Prime Minister Nawaf Salam rightly stressed that Hezbollah handing over its arms to the state is first and foremost a Lebanese necessity — not just an international demand. In light of the severe blows Israel has dealt to the Mullahs’ regime, it is undoubtedly high time for the Shiite party’s leadership to show exceptional political courage by breaking free from the constraints of Wilayat al-Faqih and establishing a rational relationship with Iran — one that fully acknowledges Lebanon’s paramount needs and priorities.
Such a course of action requires a “cultural revolution” among the leadership of the Shiite group and a political reorientation toward Lebanon — similar to the Sunni awakening following the Arab abandonment during the 1982 Israeli siege.

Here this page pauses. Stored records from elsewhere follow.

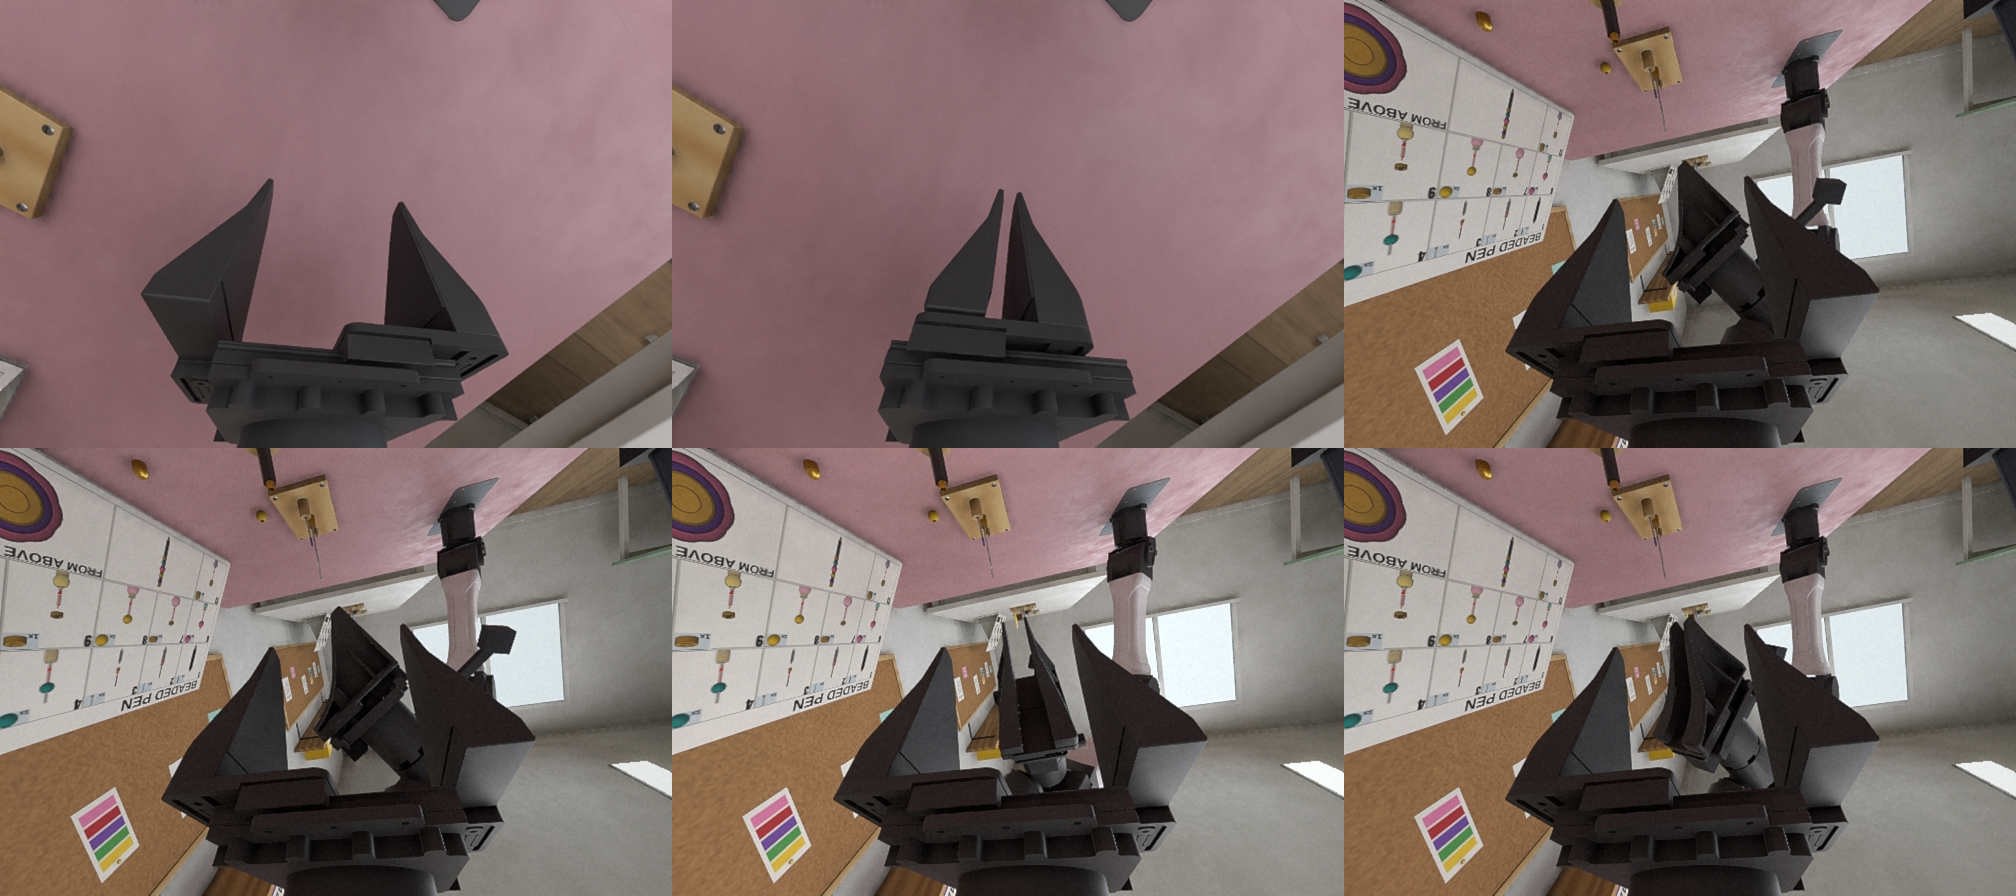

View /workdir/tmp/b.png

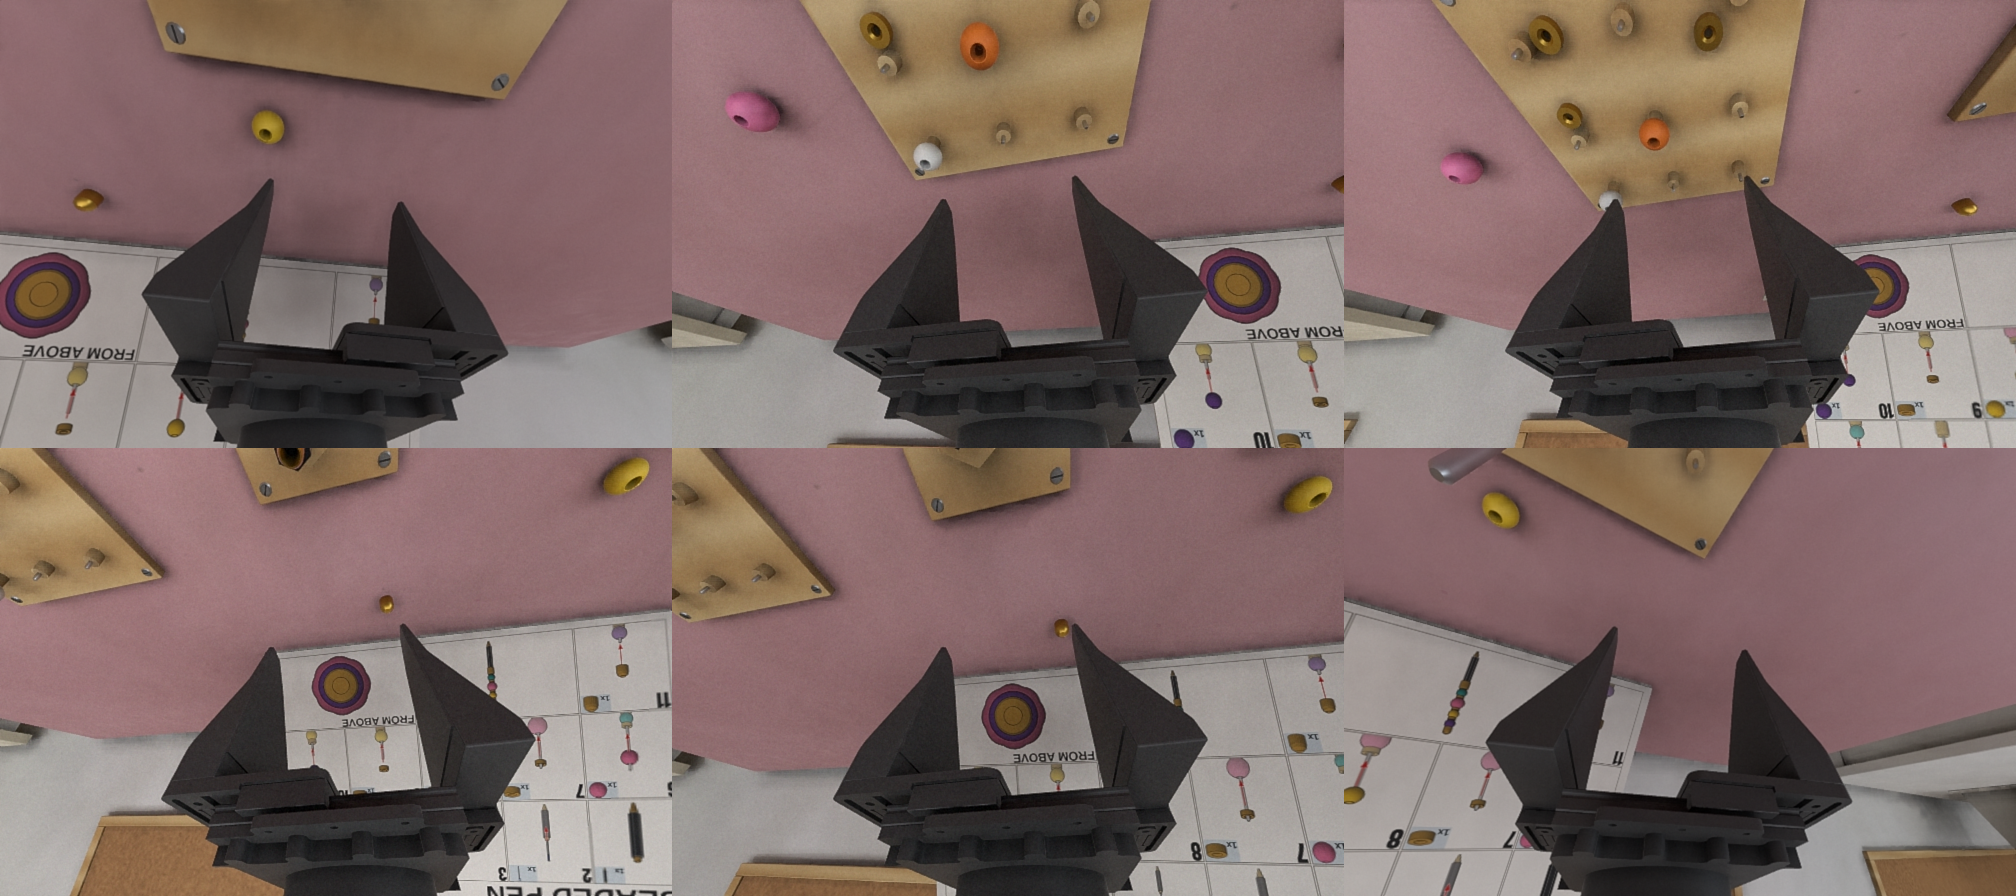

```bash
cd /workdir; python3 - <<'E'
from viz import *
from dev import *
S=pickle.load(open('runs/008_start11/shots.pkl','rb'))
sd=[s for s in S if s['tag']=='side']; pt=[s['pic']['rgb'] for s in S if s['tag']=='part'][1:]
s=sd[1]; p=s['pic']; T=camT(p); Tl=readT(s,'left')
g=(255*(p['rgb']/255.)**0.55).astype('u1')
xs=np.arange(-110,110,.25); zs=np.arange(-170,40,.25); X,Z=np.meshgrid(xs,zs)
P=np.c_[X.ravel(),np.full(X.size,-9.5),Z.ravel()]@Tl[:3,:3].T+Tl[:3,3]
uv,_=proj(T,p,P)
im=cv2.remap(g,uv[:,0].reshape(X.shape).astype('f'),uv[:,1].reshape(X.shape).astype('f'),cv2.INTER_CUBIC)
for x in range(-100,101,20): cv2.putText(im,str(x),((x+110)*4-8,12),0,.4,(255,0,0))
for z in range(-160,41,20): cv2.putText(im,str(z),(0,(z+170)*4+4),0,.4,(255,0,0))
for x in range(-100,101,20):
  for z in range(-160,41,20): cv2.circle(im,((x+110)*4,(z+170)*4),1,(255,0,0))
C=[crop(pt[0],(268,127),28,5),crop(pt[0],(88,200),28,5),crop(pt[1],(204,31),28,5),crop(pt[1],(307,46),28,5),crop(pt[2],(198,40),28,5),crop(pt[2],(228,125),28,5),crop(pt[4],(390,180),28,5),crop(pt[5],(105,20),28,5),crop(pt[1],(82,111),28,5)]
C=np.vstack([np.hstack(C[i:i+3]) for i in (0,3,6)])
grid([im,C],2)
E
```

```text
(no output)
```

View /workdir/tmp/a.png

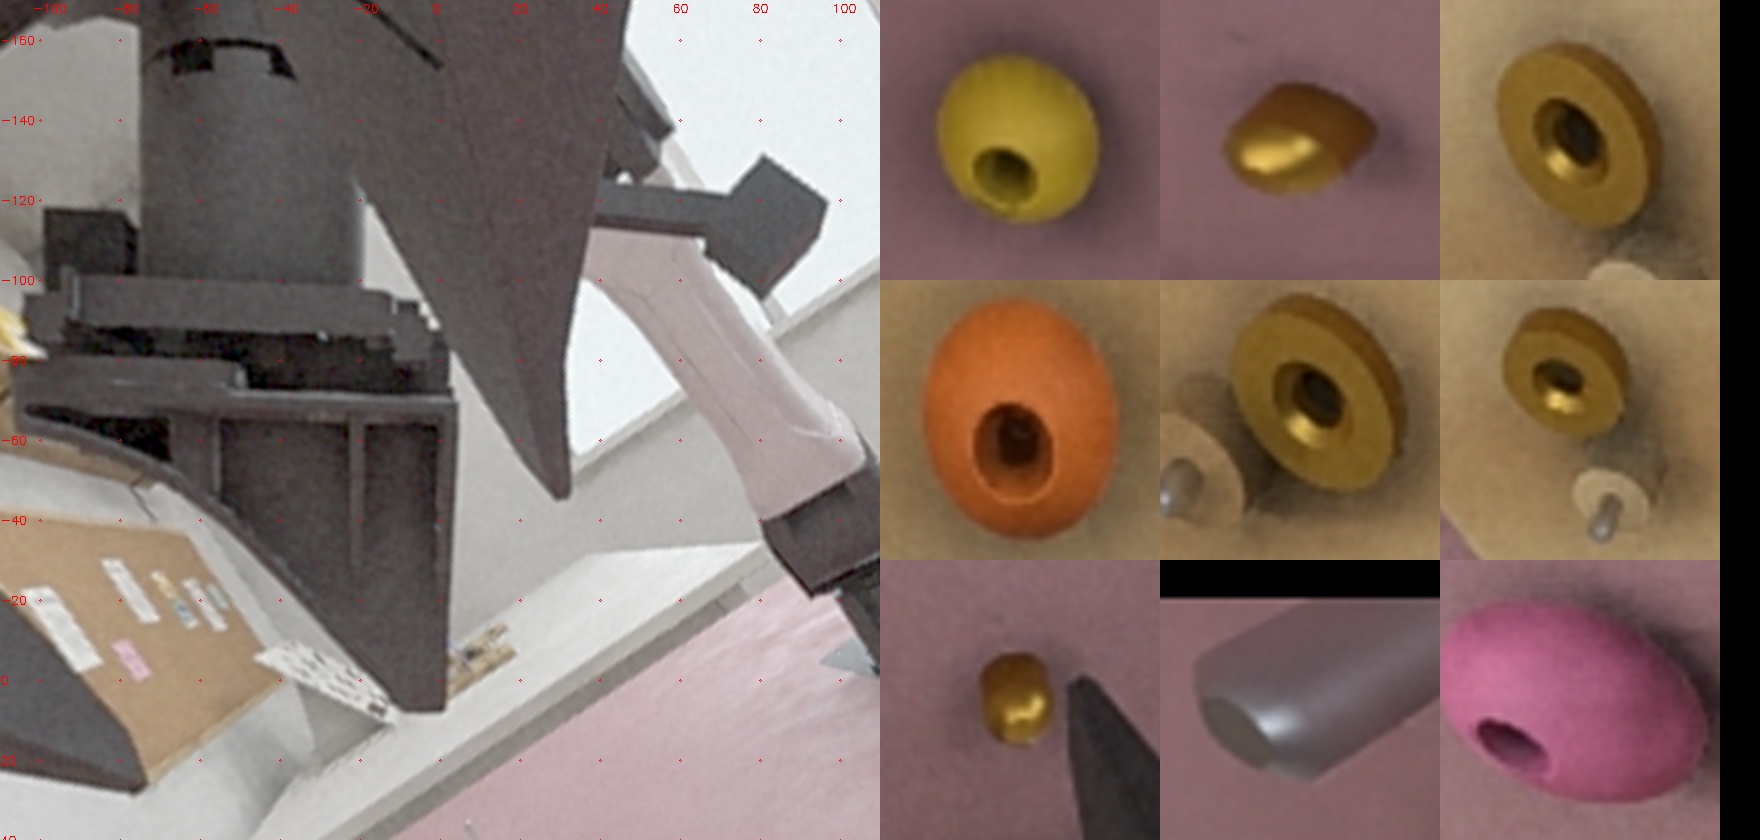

Is Hezbollah’s leadership capable of such a national resurgence, one that would mean severing the umbilical cord with its ideological masters? It’s not forbidden to dream…
The leaders of the Shiite party would do well to reconsider the true meaning and weight of the phrase “quiet strength,” famously adopted by François Mitterrand during his 1981 presidential campaign. In Lebanon’s particular context, this motto implies that a well-organized party does not need to take an aggressive stance or rely on a military arsenal and war infrastructure to claim a prominent position on the local political chessboard.